Когда Лешка поднялся вечером на мостик, чтобы заступить на вечернюю вахту впередсмотрящим, из штурманской раздался голос старпома:
- Алексей! Зайдите сюда.
Лешка шагнул из темноты внутрь небольшого помещения, освещенного закрепленной над штурманским столом лампой, и увидел капитана и старшего помощника, склонившихся над картой. "Чиф" поднял голову, почесал затылок обратной стороной циркуля и сказал:
- Обстановку на судне знаете. Рабочих рук не хватает. Поэтому - с сегодняшнего дня назначаетесь рулевым в вахте третьего помощника. Николай Егорыч будет рядом, если что - подскажет. Вопросы есть? Идите, принимайте вахту.
И снова приник к карте, на которой капитан с помощью штурманской линейки прокладывал какие-то курсы.
Лешка шагнул в непроглядную темноту рубки. Услышал голос рулевого из вахты старпома:
- Привет, Лешка. Курс сто двадцать. Вахту сдал.
- Курс сто двадцать. Вахту принял. - Ответил Алексей и положил руки на штурвал.
Глаза постепенно привыкали к темноте. Кроме мерцающих разноцветных приборных огоньков он теперь различал фигуры Егорыча и третьего штурмана.
- С повышением тебя, Леха! - произнес негромко Володя. И продолжил прерванный разговор с Николаем Егоровичем:
- Пока не растаял твой кусок айсберга, надо его сохранить! И потомкам дома привезешь гостинец, мол, вот какой булыжник чуть вашего батьку не угробил!
- Да как его сохранишь, Сергеевич! - пробормотал Егорыч.
- Ха, смайнать в трюм! Утречком, когда боцман на палубу выйдет. И нам польза будет.
- Какая же нам польза?!
- Чудик, ты! Когда еще попьешь кофейку из самой чистой в мире воды?! Будем бегать в трюм и по кусочку в чайник откалывать! В Америке вон кучу долларов отдают за водичку из айсбергов или ледников!

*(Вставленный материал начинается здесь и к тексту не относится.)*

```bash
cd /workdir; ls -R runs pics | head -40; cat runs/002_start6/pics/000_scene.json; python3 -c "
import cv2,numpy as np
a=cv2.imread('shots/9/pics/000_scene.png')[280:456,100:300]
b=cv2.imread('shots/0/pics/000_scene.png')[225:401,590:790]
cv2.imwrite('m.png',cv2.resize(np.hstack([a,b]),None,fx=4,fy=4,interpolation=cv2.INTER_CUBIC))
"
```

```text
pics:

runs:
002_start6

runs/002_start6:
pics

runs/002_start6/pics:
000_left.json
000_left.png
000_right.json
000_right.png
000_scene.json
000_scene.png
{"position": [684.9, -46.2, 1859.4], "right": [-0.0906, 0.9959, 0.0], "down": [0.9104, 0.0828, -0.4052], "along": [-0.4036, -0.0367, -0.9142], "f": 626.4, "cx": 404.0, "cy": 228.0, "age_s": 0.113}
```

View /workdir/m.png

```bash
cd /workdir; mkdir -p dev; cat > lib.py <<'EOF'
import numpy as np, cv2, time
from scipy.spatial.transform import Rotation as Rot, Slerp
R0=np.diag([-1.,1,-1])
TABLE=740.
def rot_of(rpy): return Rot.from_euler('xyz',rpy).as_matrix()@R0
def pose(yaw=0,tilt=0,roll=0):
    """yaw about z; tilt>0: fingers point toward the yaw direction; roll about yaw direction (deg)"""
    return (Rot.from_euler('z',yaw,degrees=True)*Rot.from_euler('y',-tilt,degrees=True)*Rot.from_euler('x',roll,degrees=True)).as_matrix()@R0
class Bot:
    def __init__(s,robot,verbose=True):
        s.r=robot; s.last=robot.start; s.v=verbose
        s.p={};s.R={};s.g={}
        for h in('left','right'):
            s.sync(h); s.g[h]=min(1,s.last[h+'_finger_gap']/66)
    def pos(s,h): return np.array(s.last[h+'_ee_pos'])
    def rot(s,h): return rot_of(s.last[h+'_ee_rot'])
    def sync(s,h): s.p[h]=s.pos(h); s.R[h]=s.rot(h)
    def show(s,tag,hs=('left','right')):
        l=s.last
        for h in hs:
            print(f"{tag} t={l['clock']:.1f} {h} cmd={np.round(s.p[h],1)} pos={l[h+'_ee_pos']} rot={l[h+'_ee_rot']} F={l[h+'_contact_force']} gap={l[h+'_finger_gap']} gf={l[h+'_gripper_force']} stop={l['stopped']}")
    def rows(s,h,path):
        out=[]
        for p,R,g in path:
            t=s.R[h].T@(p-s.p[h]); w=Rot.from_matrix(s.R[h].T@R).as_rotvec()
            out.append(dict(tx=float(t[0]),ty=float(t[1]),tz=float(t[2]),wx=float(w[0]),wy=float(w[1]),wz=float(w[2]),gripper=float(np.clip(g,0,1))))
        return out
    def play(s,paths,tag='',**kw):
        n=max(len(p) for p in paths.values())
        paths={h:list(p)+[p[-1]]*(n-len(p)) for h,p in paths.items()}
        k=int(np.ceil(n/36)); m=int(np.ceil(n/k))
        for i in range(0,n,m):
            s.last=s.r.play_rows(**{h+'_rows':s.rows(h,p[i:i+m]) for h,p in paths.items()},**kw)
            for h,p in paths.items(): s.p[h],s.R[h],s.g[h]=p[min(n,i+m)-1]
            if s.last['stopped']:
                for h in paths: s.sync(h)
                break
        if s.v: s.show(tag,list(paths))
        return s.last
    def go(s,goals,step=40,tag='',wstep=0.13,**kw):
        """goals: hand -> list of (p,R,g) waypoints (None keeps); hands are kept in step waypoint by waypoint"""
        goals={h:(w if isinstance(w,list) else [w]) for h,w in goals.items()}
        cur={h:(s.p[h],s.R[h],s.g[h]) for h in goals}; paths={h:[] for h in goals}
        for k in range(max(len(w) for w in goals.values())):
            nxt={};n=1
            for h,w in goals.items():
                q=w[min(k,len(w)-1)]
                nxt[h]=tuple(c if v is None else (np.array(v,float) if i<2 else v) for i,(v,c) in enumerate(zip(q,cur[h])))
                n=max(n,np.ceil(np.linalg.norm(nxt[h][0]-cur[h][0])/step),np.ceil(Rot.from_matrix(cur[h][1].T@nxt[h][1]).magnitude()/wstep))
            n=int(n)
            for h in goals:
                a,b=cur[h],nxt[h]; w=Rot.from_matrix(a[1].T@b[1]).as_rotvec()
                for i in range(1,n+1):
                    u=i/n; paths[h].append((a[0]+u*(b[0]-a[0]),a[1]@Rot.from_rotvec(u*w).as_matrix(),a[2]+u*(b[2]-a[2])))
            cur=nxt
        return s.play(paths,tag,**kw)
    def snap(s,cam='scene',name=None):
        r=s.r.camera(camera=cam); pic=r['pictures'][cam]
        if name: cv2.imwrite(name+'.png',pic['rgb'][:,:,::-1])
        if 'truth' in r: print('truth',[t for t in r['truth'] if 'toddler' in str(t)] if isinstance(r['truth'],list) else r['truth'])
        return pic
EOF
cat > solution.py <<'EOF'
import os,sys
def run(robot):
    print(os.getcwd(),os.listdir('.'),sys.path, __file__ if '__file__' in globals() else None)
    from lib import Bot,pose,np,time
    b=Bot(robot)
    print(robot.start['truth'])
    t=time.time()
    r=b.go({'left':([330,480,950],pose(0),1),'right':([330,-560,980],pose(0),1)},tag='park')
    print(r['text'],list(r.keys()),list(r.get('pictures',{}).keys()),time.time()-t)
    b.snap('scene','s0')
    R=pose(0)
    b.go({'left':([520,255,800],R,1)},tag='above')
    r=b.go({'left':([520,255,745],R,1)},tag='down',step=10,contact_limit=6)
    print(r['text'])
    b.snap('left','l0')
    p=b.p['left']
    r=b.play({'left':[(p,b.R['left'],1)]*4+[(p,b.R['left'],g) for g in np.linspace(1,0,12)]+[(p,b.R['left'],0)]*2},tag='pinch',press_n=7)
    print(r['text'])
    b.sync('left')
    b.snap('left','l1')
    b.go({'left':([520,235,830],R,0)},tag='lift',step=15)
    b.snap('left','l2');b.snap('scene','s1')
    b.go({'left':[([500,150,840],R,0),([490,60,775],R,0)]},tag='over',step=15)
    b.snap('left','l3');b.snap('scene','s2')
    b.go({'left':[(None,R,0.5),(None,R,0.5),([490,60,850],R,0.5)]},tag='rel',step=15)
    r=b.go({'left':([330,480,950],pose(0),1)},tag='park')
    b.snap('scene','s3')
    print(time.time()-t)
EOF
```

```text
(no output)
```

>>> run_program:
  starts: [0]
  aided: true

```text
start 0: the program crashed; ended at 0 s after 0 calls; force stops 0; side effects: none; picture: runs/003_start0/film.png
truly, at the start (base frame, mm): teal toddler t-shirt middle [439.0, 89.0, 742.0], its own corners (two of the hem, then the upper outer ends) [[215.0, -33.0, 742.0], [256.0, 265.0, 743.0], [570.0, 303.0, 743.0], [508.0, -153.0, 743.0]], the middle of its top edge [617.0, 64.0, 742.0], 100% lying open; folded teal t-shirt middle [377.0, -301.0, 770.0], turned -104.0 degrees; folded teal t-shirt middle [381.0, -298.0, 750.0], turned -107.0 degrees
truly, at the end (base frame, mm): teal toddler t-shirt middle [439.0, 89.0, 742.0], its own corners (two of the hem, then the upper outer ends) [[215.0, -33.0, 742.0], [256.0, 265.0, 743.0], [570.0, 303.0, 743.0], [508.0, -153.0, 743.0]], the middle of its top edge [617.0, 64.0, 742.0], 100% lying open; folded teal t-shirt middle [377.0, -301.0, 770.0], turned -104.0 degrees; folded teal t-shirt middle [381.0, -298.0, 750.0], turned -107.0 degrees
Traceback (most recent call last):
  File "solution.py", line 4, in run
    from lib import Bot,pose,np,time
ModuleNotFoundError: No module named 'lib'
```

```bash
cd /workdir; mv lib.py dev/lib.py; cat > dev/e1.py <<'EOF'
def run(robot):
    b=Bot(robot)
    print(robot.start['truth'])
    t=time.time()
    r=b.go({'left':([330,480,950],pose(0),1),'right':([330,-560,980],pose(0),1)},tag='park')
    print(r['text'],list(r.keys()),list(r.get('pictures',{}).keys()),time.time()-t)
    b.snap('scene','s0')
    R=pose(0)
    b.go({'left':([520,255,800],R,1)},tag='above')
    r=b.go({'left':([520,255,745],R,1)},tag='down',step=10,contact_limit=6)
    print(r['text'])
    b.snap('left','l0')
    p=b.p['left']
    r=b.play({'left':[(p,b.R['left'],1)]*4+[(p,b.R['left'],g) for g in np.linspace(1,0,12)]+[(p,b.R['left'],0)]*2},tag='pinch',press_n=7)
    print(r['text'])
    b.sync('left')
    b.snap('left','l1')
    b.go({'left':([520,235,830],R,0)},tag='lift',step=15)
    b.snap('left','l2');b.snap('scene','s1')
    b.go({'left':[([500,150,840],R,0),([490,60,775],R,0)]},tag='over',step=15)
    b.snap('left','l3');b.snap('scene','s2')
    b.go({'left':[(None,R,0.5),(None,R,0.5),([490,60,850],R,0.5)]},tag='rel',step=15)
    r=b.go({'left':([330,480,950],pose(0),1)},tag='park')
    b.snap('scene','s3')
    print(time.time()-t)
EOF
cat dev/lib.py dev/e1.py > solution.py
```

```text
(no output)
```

Сам видел такую в ихних супермаркетах! - Володя включил люстру на переднем портале. В лучах прожекторов глыба льда искрилась гранями, переливалась новогодними огнями. - Смотри, под носом - льда на сто тысяч долларов лежит! А нам достался бесплатно! На халяву!
"Третий" выключил свет на палубе, нос траулера погрузился в темноту. Только прожектор на портале бил вперед широким лучом, скользил светом по спокойно перекатывающимся перед судном темным длинным волнам. Справа по борту, там где темный океан сливался с ночным небом, слабым неоновым светом играло полярное сияние. Траулер рассекал ночную тьму в полной тишине, только уютно гудели, где-то в глубине судна дизеля.
- Сергееич! А что там за совет в Филях устроили в штурманской отцы-командиры? Случилось чего? - негромко, чтобы его не услышали капитан и старпом, спросил Егорович.
- Случилось. - Володя взял театральную паузу, достал сигарету и прикурил в ладони. - С берега дали добро сниматься домой.
- Ура. - Тихо произнес Николай Егорович. - Дождались. А не рановато?
Володя неспешно затянулся, ярко вспыхнул огонек сигареты:
- Думаешь напрямую домой почапаем? Ты что, нашу контору не знаешь?! Сначала под Кергелен, какого-то "перца" забрать, потом две недели на "Оби-Лене" - добить трюма, чтоб в Союз с полными идти. И только тогда - Дранг Нах Остен!
- А заход? - вклинился нетерпеливо в их беседу Лешка - Заход-то будет?!
Даже в темноте рубки Леша рассмотрел удивленные глаза "третьяка":
- А разве я не сказал?! На Маврикий, Лёха. Увы, как всегда - на Маврикий.